Nawiązał do programu obrony powietrznej krótkiego zasięgu Narew i jego znaczenia dla krajowego przemysłu zbrojeniowego. - Osobiście uważam, że program ten, prócz dostarczenia siłom zbrojnym zdolności operacyjnych może stać się prawdziwym game changerem w technologicznym przeskoku zdolności produkcyjnych naszego przemysłu obronnego. Oczywiście pod warunkiem, że Narew zostanie wytworzona w głównej mierze siłami rodzimego przemysłu, a my będziemy mogli mówić, że dysponujemy suwerennością w zakresie opracowania systemu, produkcji, serwisu i jego użycia - powiedział szef BBN.
Problemem są pieniądze
Według niego takie podejście "potencjalnie tworzy setki miejsc pracy dla specjalistów". Soloch przyznał, że problemem w przypadku programu, który ma kosztować dziesiątki miliardów złotych, "są oczywiście pieniądze". Zaproponował, by do czasu osiągnięcia 2,5 proc. PKB na obronę rozważyć finansowanie Narwi spoza budżetu MON, w podobnej formule, jaką zastosowano przy zakupie samolotów F-16.

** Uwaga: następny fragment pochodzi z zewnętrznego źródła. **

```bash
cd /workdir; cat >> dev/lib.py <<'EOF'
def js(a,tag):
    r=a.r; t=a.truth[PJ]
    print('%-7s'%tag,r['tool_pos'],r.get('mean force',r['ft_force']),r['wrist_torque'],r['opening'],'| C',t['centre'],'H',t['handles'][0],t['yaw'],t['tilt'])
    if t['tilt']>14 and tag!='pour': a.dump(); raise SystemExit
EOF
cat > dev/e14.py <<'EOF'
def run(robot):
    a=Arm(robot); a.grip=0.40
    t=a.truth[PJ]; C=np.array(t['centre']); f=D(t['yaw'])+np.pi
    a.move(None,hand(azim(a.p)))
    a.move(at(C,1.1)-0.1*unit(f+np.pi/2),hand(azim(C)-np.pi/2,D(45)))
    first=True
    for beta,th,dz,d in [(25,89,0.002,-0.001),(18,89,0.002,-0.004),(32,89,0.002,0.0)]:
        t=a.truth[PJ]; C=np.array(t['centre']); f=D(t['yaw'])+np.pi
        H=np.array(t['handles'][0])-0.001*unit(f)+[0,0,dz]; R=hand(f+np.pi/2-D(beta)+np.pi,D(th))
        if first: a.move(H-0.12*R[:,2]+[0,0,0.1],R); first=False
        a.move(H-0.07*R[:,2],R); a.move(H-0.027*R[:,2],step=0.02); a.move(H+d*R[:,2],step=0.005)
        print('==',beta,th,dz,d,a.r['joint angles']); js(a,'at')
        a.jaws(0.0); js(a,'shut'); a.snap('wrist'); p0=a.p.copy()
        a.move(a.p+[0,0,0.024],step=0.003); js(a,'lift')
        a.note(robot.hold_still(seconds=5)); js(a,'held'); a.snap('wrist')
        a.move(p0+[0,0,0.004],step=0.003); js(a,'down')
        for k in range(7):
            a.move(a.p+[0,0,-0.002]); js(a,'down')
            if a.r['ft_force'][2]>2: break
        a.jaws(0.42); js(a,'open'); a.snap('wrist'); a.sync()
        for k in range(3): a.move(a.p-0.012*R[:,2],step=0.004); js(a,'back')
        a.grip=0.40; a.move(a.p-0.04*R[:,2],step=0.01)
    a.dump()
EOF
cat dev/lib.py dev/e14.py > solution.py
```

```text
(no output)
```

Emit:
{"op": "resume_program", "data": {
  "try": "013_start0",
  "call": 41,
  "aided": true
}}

- Projektem modernizacyjnym, który zapewne najmocniej kojarzy się z ośrodkiem prezydenckim, jest odbudowa Marynarki Wojennej RP - stwierdził Soloch. Zwrócił uwagę na to, że po raz pierwszy strategia bezpieczeństwa narodowego uwzględnia kwestie bezpieczeństwa morskiego.
Agencja Uzbrojenia
Minister obrony Mariusz Błaszczak, który zapowiadał powołanie Agencji Uzbrojenia, poinformował o przygotowaniu projektu ustawy, która zostanie przekazana do konsultacji rządowi.
- Nowe jednostki, więcej żołnerzy. Mariusz Błaszczak chce wzmacniać armię
- MON podpisał nowe umowy na zakup uzbrojenia dla polskiego wojska
Agencja ma się zajmować całym procesem wyboru, zakupu, eksploatacji i wycofania sprzętu. Ma powstać z połączenia Inspektoratu Uzbrojenia, Inspektoratu Implementacji Innowacyjnych Technologii Obronnych, Biura ds. Umów Offsetowych MON, części Wojskowego Centrum Normalizacji, Jakości i Kodyfikacji, Inspektoratu Wsparcia Sił Zbrojnych i Agencji Mienia Wojskowego.
Wojsko jako użytkownik ma jedynie wskazywać zdolności, jakie może uzyskać dzięki nowemu sprzętowi. Agencja będzie przedstawiać warianty sposobów osiągnięcia tych zdolności.